La psicología de apareamiento de los incels – The Journal of Sex Research

Un nuevo artículo de psicología sobre los “incels” —hombres que se describen como célibes involuntarios y que a menudo están vinculados a subculturas online misóginas— concluye que sobreestiman de forma significativa cuánto valoran las mujeres el aspecto físico y el dinero, mientras subestiman rasgos como la amabilidad, la inteligencia y el humor. Los comentaristas debaten si el inceldom es principalmente un problema de salud mental o social, el papel de las aplicaciones de citas y los cambios de normas en el aumento de la soledad, y cómo equilibrar la crítica a la misoginia con la empatía hacia los hombres que se sienten rechazados y carecen de retroalimentación o apoyo sanos.

Hallazgos del estudio y reacciones inmediatas

  • Muchos comentaristas destacan el resultado central del artículo: los incels y otros hombres solteros sobreestiman cuánto valoran las mujeres el aspecto físico y el dinero, y subestiman rasgos como la amabilidad, la inteligencia y el humor.
  • Algunos sostienen que esto coincide con la experiencia cotidiana; otros cuestionan si las encuestas captan el comportamiento real, especialmente en las aplicaciones de citas.

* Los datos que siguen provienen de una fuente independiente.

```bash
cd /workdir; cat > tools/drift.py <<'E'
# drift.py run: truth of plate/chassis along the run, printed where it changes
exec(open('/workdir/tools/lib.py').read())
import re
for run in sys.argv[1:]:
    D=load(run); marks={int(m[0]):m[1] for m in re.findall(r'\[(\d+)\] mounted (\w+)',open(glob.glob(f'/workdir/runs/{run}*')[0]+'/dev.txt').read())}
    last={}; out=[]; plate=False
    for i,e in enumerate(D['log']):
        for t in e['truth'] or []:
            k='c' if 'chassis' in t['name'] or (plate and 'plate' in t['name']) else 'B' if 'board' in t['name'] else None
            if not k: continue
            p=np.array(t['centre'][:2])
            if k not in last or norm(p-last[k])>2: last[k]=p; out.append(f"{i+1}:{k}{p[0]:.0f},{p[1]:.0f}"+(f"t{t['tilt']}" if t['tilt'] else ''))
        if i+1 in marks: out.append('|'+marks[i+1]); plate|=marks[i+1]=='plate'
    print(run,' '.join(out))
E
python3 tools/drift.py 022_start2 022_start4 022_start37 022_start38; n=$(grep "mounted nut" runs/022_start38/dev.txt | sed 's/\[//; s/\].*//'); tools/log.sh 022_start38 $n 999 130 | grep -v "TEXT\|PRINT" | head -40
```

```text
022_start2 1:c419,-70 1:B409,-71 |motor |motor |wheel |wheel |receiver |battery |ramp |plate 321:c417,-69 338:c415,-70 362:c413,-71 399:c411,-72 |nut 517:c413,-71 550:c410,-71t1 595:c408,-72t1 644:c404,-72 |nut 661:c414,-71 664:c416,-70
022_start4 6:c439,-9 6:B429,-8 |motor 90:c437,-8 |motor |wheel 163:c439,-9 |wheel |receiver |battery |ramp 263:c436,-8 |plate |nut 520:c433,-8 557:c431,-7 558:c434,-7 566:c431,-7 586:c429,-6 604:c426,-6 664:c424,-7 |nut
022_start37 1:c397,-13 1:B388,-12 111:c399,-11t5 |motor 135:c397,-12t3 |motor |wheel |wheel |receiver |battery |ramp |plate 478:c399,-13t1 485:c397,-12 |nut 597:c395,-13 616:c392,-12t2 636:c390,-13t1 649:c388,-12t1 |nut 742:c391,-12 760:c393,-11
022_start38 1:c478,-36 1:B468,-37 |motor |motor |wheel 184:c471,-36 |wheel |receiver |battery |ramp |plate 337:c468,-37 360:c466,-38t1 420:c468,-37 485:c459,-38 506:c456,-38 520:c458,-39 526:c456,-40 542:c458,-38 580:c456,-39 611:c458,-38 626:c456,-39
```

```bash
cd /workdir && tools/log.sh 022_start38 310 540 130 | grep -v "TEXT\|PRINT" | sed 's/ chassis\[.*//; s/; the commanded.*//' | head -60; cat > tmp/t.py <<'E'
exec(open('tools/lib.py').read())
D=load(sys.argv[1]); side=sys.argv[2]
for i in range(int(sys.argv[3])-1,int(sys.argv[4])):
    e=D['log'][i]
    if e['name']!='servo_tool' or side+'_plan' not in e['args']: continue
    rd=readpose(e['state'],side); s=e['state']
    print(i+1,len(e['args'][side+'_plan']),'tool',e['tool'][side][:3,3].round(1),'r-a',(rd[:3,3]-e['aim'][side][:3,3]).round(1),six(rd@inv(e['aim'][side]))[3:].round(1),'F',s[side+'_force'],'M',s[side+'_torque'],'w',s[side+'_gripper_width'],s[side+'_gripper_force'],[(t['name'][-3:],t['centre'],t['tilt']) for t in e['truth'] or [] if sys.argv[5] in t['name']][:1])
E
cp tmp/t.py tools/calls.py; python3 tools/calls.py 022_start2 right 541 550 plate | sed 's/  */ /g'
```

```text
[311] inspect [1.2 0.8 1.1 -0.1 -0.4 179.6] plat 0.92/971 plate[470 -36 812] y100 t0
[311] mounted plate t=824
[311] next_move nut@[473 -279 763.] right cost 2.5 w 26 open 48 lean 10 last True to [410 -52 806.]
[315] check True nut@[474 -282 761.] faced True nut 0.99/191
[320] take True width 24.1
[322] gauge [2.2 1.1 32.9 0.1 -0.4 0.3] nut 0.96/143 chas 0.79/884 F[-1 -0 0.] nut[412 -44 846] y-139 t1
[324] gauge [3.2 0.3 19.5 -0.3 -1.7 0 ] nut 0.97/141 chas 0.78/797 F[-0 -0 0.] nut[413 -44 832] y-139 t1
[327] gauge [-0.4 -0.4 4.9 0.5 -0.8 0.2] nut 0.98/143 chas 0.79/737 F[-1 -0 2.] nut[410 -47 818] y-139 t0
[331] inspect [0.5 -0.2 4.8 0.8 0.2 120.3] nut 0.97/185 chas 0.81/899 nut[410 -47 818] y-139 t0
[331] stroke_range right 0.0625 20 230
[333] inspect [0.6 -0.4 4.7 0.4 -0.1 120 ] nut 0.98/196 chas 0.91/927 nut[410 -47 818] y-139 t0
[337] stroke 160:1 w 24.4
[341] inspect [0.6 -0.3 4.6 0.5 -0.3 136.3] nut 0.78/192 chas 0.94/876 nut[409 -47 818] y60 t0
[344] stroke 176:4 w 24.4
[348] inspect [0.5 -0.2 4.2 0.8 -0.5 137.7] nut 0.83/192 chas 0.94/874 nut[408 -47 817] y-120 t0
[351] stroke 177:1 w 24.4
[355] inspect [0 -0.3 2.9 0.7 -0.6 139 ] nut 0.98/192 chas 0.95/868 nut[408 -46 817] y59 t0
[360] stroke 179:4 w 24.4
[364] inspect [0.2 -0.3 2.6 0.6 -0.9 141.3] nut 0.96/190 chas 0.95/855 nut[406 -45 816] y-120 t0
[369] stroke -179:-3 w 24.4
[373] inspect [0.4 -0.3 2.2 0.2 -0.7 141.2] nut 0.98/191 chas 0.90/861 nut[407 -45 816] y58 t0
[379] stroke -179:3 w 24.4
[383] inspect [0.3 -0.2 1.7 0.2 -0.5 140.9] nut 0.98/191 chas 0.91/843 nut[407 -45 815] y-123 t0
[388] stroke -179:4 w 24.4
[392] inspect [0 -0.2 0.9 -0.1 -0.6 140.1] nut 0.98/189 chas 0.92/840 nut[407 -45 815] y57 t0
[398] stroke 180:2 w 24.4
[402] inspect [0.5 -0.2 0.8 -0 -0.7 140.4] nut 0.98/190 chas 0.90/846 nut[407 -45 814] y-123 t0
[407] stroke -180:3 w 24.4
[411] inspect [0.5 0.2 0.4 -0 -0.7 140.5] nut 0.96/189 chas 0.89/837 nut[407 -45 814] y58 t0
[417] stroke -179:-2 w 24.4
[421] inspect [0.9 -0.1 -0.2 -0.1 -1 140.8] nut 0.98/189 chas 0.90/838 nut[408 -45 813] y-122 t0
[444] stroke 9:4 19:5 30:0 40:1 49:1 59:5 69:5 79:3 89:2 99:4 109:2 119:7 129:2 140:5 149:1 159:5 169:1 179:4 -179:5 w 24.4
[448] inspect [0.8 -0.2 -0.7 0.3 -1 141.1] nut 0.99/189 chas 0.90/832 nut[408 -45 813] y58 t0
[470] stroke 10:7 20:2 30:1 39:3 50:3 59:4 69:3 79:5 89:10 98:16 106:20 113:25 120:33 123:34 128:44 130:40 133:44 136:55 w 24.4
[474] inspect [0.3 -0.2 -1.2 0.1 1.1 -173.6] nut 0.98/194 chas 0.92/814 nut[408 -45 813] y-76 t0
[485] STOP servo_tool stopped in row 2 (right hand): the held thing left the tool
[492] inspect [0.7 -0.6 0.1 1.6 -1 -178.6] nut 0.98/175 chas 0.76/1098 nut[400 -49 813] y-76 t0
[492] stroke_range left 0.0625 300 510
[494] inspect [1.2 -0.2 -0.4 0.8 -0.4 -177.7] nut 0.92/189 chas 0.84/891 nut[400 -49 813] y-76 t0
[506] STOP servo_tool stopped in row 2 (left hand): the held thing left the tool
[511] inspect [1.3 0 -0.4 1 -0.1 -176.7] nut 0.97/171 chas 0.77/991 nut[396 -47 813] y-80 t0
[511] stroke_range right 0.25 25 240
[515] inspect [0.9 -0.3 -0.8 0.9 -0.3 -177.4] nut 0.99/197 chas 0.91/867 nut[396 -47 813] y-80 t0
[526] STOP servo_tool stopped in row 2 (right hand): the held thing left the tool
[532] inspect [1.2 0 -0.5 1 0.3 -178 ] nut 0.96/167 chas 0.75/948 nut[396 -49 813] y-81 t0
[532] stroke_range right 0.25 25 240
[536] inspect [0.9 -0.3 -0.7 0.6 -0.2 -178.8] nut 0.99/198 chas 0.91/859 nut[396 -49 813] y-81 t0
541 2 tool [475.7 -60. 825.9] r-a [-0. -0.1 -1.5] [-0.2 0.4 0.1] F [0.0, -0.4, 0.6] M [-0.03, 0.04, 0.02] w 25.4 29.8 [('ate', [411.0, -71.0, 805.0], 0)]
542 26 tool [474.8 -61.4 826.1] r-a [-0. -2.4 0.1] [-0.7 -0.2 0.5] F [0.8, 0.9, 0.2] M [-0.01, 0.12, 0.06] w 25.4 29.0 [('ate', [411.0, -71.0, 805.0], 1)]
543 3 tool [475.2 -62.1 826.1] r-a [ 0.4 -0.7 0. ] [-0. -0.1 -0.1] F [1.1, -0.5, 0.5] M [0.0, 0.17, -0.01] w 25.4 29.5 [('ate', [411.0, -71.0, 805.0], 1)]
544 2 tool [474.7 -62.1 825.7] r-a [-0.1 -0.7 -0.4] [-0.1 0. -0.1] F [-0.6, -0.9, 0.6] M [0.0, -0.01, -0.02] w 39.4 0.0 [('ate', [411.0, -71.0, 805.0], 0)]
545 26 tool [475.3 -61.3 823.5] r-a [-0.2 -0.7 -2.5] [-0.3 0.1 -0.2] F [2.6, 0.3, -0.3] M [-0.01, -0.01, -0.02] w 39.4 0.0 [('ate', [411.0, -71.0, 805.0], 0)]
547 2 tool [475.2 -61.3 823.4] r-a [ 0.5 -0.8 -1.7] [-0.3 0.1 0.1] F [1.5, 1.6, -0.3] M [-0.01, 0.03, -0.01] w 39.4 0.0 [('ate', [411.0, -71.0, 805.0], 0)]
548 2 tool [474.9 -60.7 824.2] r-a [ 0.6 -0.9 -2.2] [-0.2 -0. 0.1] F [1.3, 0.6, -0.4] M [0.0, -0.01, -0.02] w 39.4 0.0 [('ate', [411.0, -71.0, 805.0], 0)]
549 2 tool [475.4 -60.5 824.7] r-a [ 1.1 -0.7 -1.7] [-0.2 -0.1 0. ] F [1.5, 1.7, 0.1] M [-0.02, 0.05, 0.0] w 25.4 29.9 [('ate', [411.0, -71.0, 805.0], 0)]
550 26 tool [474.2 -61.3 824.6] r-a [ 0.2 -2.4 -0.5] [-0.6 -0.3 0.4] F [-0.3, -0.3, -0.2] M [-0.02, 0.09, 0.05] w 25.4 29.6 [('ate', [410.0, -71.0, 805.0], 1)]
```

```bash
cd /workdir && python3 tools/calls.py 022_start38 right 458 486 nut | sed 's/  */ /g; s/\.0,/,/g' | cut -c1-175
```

Contexto histórico y social

  • Debate sobre si los hombres “algo atractivos y con ingresos medianos” históricamente tenían más facilidad para conseguir pareja.
  • Algunos argumentan que los tenderos de pueblos pequeños y trabajadores salían adelante; otros dicen que la presión de selección era históricamente mayor y que el “contrato” siempre fue en parte imaginado.
  • La literatura (p. ej., Austen) se cita tanto para apoyar como para disputar la idea de que un estatus moderado llevaba de forma fiable al matrimonio.
  • La urbanización, las interacciones superficiales en las metrópolis y los cambios culturales desde mediados del siglo XX se ven como factores que han modificado la dinámica del apareamiento.

Personalidad, salud mental y responsabilidad

  • Una postura: los incels puntúan bajo en extraversión, amabilidad y escrupulosidad, y alto en neuroticismo; esos rasgos habrían sido costosos en entornos ancestrales.
  • Otros dicen que muchos son personas “normales” que carecen de retroalimentación sana y socialización, lo que convierte esto tanto en un problema social como de salud mental.
  • Varios subrayan la agencia personal: una mala mano o un trauma pueden explicar, pero no excusar, la misoginia; el cambio sigue requiriendo autorreflexión.

Misoginia, empatía y juicios morales

  • Hay un fuerte desacuerdo sobre cuánta simpatía merecen los incels.
  • Algunos los ven como una subcultura de odio misógina y autodefinida, y rechazan la “camaradería”.
  • Otros ponen el énfasis en el trauma, el rechazo y las experiencias escolares como antecedentes del odio, y sostienen que una hostilidad implacable solo agrava el problema.
  • Se señala repetidamente la tensión entre condenar la misoginia y abordar las causas de raíz.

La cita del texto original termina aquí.